I first chanced upon the term ‘chinoiserie’ four years ago. That little word, so whimsical, wormed its way into my brain. It meant more or less what I had intuited.

Chinoiserie is a decorative style that peaked in popularity in the mid-18th century in Western Europe. In response to the vast popularity of Asian import wares, European merchants and designers began to produce their own objects ‘in the Chinese taste,’ which would later be coined chinoiserie.

 

While a decorative style might sound benign, I would argue that chinoiserie manifests as a significant phenomenon in the genealogy of European representations of exoticism and otherness.
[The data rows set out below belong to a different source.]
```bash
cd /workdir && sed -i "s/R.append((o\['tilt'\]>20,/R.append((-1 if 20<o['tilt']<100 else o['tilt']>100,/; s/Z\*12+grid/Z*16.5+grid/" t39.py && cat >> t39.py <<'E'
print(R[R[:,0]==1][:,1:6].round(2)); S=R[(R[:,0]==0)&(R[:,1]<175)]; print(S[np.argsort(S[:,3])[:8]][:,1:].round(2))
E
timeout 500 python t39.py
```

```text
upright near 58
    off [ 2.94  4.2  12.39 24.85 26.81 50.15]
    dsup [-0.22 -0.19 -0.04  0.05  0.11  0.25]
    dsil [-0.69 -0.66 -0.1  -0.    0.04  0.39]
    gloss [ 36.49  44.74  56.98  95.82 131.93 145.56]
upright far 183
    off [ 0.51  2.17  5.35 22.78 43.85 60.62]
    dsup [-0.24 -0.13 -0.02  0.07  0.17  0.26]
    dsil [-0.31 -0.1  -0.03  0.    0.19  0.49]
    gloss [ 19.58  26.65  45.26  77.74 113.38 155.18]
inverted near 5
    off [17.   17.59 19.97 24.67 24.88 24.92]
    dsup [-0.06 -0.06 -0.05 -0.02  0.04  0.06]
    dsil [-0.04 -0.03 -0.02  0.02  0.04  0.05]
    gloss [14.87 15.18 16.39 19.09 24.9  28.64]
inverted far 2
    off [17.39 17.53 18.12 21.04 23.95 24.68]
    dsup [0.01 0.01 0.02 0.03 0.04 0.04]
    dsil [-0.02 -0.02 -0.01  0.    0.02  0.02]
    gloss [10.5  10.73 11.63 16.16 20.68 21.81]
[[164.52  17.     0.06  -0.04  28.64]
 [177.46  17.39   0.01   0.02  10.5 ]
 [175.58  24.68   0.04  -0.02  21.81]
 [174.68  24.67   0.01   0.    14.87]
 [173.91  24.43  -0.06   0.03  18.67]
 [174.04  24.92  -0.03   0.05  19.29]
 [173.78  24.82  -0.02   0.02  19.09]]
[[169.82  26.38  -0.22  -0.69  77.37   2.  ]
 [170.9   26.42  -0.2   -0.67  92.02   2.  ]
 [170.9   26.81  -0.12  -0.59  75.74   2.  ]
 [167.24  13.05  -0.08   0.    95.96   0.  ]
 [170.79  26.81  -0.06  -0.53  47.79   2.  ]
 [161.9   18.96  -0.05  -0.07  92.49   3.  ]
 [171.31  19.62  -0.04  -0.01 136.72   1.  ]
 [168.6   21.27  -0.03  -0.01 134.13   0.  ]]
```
Contemporary Western/Euro-American representations of Asianness are informed by pre-existing signifiers of cultural difference. Chinoiserie is part of the history of this visual language. The values and narratives that were communicated and circulated via chinoiserie tell us much about the role of aesthetics, objects, and the sartorial in the emergence of racial and cultural difference.

 

As a person of mixed Chinese and Danish ethnicity, I have come to find kinship in chinoiserie objects. When I scroll through the wealth of search engine images depicting intricately ornamented lacquered cabinets, decorative wallpaper, and gaily coloured porcelain, I feel a familial resonance: ‘I am that folding screen with gilded ornaments,’ I think to myself, ‘I am that wooden bed frame decorated with dragons and peonies.’ Simultaneously distinctly Asian and distinctly European and neither, chinoiserie is a hybrid style. Defined by an elaborate, decorative appeal to the exotic and spectacular, the chinoiserie objects are shiny surfaces in which I can glimpse my own reflection.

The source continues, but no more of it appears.